You have a look at /etc/passwd
and you see that your user’s shell
is ksh
. So you type man ksh
and start reading.
DESCRIPTION
ksh is a command interpreter intended for both interactive and shell
script use. Its command language is a superset of the sh(1) shell
language.
You are quite rusty on the Math jargon - some of your friends used
to talk like that in real life, but you never bothered to learn -
but “superset” sounds like “it is larger than”. Is this another
less
vs more
kind of thing, where one
command is just a simpler version of the other? Let’s see what
sh(1)
has to say about it
This version of sh is actually ksh in disguise.
Ah-ah! Exactly as you thought. Just like the other time, you prefer to go with the simpler version.
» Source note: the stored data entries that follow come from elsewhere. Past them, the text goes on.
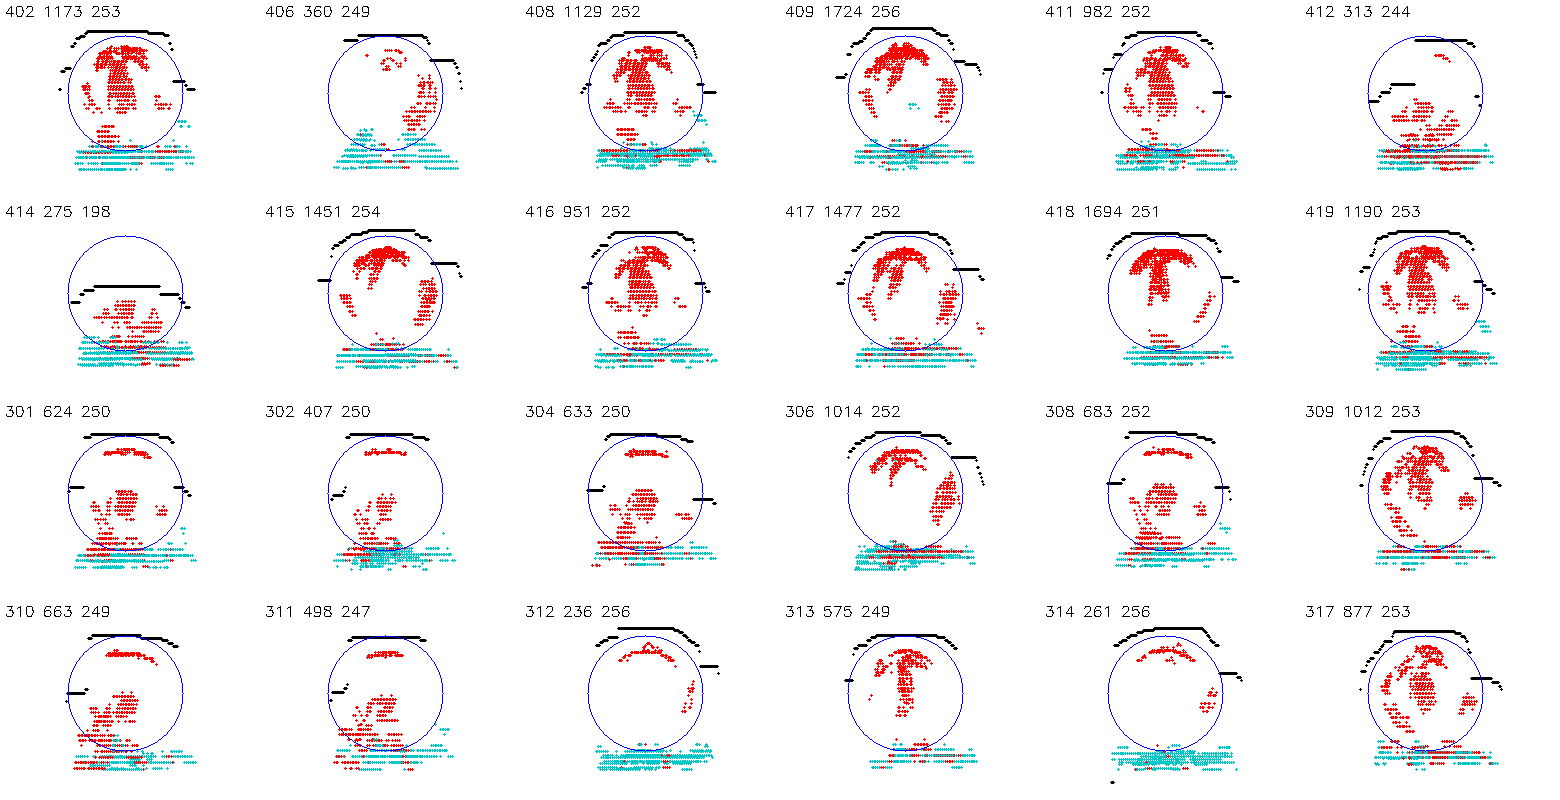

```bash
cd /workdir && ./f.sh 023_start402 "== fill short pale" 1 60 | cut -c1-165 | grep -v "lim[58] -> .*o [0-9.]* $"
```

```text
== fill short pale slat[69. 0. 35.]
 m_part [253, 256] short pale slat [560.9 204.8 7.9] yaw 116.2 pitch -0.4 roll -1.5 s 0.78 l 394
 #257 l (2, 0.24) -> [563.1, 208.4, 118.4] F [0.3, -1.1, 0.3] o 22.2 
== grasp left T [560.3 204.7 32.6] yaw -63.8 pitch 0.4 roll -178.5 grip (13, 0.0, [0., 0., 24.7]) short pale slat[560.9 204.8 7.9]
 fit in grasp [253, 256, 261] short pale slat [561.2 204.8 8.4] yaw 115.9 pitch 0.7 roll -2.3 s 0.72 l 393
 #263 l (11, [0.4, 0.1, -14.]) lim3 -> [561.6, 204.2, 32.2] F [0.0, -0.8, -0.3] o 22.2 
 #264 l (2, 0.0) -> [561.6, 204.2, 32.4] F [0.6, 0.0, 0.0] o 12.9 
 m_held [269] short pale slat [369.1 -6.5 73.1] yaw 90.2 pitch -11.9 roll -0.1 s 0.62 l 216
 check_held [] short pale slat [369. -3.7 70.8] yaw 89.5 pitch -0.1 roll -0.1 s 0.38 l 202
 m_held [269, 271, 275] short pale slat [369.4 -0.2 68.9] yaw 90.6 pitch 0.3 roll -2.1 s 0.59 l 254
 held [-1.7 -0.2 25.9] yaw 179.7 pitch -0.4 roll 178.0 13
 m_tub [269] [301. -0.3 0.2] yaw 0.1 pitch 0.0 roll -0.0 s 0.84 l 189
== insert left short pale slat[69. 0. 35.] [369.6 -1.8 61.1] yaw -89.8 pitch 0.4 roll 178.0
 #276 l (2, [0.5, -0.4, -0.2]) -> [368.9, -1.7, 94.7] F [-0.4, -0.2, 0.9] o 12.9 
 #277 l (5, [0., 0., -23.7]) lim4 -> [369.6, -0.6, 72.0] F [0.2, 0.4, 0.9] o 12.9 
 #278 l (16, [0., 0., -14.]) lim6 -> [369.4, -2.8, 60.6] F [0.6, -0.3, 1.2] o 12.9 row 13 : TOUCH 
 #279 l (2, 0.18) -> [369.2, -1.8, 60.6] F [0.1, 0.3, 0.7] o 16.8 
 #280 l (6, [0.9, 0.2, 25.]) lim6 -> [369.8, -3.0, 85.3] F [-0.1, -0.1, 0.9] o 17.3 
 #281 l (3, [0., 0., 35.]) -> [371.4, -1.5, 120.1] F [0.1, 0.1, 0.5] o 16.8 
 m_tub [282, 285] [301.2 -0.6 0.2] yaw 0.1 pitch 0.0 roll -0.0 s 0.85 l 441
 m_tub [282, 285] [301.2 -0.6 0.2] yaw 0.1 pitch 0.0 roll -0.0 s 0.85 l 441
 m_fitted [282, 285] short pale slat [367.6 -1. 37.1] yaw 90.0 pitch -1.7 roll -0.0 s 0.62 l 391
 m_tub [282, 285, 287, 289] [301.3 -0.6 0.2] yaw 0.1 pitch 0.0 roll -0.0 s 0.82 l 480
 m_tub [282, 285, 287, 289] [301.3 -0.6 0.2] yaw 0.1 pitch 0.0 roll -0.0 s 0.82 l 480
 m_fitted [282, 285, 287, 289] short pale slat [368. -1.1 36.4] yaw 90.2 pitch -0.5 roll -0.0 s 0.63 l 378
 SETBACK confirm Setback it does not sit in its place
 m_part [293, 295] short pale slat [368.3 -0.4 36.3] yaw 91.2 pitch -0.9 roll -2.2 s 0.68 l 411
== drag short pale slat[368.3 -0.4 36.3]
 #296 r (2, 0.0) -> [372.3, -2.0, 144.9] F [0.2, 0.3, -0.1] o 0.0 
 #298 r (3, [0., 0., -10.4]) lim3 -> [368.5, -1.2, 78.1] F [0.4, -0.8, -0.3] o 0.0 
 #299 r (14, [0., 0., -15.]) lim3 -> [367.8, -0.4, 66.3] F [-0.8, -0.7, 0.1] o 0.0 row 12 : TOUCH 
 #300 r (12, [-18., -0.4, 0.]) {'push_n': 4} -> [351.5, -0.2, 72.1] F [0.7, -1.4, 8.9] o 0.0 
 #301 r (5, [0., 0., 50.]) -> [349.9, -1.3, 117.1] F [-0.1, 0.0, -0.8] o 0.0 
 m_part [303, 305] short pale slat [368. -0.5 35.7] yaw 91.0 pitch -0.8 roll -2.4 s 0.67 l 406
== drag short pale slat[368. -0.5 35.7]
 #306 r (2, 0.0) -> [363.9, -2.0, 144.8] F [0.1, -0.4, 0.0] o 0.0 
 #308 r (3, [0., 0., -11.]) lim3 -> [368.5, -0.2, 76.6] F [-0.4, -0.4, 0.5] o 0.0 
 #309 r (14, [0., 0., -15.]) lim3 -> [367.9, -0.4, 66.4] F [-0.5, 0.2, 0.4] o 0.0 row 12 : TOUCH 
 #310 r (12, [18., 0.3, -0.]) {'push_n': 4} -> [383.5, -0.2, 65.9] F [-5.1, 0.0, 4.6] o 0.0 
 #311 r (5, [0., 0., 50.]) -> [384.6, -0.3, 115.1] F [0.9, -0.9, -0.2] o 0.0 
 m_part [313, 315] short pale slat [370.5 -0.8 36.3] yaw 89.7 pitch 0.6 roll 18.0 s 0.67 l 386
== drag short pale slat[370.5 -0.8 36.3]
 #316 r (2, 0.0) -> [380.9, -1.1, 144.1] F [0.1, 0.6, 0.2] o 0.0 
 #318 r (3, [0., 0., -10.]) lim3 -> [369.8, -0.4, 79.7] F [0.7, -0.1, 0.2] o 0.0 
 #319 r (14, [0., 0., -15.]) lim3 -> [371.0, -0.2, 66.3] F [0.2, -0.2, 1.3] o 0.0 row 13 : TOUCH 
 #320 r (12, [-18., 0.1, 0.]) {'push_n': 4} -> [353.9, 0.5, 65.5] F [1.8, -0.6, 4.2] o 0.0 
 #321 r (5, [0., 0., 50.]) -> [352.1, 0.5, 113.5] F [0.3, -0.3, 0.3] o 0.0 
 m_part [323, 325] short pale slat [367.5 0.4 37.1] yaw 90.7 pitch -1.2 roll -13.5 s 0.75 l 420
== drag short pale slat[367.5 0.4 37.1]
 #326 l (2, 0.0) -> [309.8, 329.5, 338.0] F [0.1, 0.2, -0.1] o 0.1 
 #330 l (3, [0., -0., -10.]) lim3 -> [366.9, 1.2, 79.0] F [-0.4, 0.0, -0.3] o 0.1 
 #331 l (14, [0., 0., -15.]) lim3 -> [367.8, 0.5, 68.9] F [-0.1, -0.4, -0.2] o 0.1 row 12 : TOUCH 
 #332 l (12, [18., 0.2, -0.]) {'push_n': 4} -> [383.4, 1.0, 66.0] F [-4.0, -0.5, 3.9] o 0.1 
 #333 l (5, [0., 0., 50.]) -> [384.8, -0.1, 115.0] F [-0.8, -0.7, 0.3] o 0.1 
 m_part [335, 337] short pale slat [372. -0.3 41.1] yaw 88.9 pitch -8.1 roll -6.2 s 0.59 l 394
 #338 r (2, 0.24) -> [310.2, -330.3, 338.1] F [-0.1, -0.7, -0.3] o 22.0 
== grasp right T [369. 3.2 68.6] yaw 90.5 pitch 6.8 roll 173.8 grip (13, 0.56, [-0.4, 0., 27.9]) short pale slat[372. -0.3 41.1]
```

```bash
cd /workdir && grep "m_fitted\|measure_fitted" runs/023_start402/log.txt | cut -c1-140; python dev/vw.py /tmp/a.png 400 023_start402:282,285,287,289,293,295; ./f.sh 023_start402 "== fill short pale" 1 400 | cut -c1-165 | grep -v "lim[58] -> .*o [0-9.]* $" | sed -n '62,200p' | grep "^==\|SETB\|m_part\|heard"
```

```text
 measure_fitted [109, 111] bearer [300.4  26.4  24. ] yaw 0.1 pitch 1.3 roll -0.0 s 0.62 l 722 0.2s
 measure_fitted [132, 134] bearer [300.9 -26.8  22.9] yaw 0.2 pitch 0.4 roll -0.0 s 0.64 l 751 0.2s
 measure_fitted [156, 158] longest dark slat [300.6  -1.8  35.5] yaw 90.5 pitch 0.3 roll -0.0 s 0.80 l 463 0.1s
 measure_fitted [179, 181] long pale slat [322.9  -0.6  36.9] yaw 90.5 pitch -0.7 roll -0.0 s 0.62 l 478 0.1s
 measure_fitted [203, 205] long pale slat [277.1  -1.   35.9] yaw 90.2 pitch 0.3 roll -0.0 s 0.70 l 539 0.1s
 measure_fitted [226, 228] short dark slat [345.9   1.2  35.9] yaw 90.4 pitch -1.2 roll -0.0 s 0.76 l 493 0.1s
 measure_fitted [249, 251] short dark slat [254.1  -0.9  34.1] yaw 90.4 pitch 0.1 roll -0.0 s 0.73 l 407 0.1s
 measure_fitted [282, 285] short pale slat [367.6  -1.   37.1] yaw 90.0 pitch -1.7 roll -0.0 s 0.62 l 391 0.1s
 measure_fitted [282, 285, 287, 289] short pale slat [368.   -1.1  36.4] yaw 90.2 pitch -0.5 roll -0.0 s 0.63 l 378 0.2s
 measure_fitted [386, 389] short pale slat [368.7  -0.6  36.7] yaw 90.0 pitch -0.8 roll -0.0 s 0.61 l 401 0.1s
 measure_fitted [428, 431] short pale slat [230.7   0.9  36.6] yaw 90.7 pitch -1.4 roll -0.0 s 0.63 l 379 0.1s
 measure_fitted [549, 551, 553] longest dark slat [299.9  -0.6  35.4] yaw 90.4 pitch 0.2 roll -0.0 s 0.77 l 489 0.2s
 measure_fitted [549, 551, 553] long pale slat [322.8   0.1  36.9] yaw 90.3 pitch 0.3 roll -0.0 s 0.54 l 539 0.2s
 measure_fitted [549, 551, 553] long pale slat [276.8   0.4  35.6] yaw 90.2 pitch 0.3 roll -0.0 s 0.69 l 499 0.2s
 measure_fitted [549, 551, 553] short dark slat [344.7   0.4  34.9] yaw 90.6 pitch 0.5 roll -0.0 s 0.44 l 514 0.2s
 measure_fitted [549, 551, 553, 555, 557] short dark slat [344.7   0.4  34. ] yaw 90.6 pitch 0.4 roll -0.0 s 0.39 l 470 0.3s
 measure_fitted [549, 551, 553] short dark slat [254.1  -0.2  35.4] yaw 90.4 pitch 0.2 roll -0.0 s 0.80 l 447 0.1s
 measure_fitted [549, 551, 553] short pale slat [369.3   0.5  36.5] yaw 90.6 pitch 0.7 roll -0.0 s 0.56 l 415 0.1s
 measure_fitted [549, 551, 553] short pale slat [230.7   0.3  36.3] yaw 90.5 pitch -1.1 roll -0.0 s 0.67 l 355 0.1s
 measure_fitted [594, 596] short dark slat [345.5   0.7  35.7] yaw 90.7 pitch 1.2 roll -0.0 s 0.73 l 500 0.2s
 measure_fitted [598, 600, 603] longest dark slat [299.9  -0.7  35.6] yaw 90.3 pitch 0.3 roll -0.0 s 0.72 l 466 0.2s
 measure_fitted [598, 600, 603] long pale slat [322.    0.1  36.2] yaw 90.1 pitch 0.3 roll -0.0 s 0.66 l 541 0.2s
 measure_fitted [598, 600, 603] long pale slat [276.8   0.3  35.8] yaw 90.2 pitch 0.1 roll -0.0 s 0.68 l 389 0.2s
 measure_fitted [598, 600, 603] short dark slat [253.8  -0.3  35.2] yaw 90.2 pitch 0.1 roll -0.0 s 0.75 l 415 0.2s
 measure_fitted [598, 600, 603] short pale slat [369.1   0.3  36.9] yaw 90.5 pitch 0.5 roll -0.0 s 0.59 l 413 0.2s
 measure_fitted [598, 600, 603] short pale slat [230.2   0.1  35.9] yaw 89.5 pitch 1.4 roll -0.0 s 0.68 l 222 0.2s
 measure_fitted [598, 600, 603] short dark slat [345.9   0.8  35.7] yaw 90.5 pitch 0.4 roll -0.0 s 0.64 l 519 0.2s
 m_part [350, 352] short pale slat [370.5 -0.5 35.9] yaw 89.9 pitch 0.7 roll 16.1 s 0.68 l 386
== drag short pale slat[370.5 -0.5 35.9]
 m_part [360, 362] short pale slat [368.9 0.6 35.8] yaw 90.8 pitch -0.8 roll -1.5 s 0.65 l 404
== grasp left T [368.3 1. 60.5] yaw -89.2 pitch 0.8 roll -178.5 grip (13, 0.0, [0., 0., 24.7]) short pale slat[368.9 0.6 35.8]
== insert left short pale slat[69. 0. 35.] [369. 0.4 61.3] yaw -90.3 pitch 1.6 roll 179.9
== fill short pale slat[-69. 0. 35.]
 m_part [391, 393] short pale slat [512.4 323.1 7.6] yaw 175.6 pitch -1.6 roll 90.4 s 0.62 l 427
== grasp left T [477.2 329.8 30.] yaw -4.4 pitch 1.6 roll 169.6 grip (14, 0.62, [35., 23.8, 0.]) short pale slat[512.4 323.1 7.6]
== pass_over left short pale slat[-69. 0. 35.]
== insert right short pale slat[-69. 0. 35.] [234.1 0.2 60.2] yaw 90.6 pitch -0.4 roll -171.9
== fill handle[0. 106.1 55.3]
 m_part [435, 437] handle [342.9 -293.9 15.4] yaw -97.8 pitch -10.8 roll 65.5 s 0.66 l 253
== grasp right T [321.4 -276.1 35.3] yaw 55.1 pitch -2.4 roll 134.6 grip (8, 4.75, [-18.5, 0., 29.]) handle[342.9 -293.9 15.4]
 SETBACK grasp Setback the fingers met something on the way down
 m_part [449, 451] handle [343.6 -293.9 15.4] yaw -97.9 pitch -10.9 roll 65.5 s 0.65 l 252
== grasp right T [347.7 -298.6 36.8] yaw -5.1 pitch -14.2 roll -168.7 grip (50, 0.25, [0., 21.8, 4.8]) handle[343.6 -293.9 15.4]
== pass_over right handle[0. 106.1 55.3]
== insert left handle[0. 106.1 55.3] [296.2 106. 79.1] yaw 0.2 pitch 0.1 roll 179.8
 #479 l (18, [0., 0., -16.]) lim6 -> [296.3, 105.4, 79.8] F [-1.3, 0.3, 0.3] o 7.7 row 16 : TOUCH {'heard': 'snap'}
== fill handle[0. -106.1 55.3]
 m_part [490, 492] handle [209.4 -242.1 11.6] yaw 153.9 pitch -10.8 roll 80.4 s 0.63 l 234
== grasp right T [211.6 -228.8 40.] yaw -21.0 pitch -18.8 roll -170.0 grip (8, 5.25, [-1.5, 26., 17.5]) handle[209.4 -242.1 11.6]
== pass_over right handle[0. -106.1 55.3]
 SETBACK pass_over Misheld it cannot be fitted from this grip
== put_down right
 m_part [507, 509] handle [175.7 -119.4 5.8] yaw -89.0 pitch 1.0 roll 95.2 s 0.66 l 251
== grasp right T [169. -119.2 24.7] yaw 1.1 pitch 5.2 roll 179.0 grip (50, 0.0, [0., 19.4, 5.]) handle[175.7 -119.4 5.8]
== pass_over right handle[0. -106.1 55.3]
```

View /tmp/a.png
Enough of this “fun is precious” bullshit, you want to learn as soon as possible!
sh(1)
Follow along at man.openbsd.org
Despite having less features than more complex shells like ksh
or bash
, the manual page for sh
is still very long. So we are
going to split it into two or more parts.
The main sections I intend to cover are BUILTINS, SHELL GRAMMAR and
COMMANDS. Parts of SPECIAL PARAMETERS and ENVIRONMENT are quoted
and explained in other sections, so I am probably going to skip
these too. I think we can skip the invocation options, since we
are mostly going to run our shell implicitly when logging in or
when executing a script. Finally, COMMAND HISTORY AND COMMAND LINE
EDITING is best explained after we cover vi(1)
, so we’ll skip
that too. This still leaves with a big chunk of the man page to
discuss.
A technical manual page is not a novel: the content is often laid out in an arbitrary order, to make it easier to find what you are looking for (e.g. in alphabetic order) and not to make a top-to-bottom read entertaining. So I felt like reordering things a bit: not only I will cover the sections in a differ order than what you find in the manual page, but I will also shuffle the content of each section when it make sense to me.
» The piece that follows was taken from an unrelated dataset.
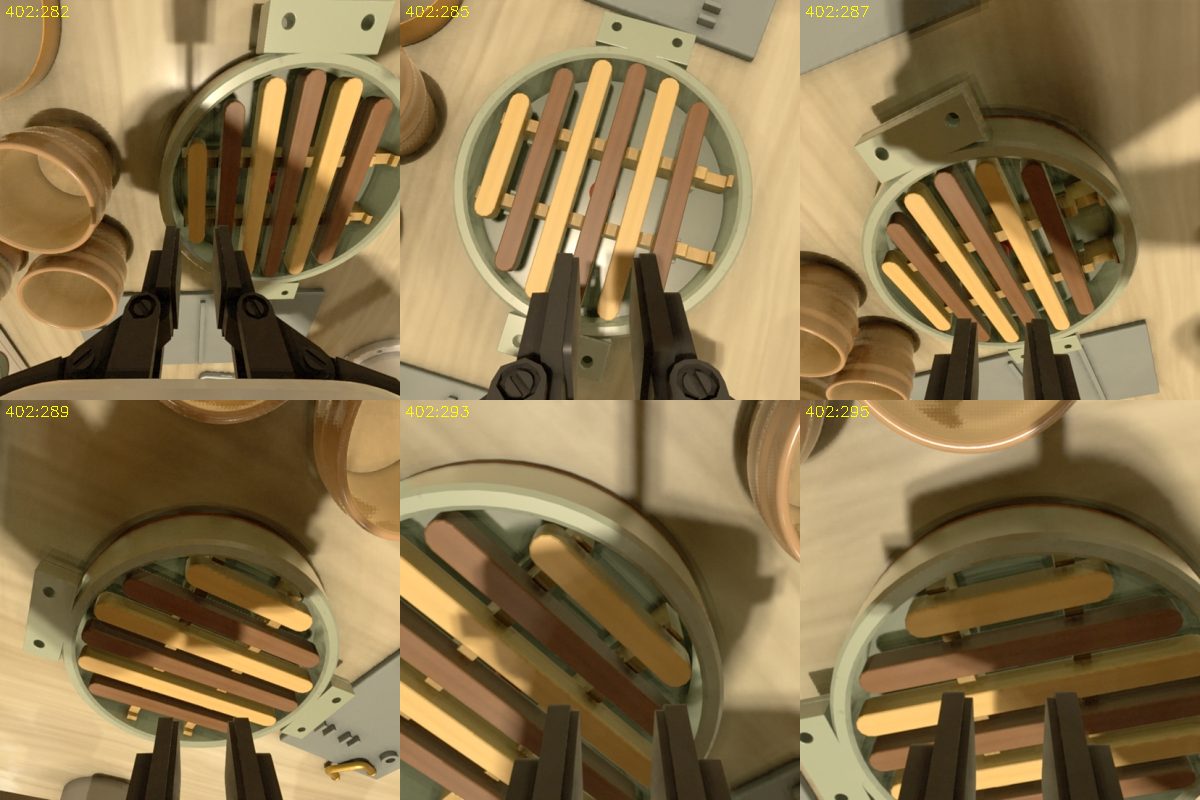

Since I am very much a theoretical, grammar-first kind of person, my totally subjective best way to dive into this is starting with the grammar section!
Part 1: shell grammar
After reading the input, either from a file or from the standard
input, sh
does the following:
- It breaks the input into words and operators (special characters).
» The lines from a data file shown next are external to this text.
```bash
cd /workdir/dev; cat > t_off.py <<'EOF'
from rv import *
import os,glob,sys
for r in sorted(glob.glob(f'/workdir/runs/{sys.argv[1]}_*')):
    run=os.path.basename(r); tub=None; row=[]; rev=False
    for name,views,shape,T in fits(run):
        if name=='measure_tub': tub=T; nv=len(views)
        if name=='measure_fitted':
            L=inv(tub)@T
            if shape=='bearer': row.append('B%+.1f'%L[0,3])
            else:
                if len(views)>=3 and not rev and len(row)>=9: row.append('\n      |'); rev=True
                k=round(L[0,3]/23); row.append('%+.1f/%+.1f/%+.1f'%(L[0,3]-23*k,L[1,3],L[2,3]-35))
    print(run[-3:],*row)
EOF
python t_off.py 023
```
- It expands the text according to the rules in Expansion section below.
- It splits the text into commands and arguments.
- It performs input / output redirection (see the Redirection section below).
- It runs the commands.
- It waits for the commands to complete and collects the exit status.
The next three sub-sections (Redirection, Expansion and Quoting) are found in the exact opposite order in the manual page.
Redirection
Together with piping, which we will cover in one of the next episodes, redirection is one of the key features of UNIX.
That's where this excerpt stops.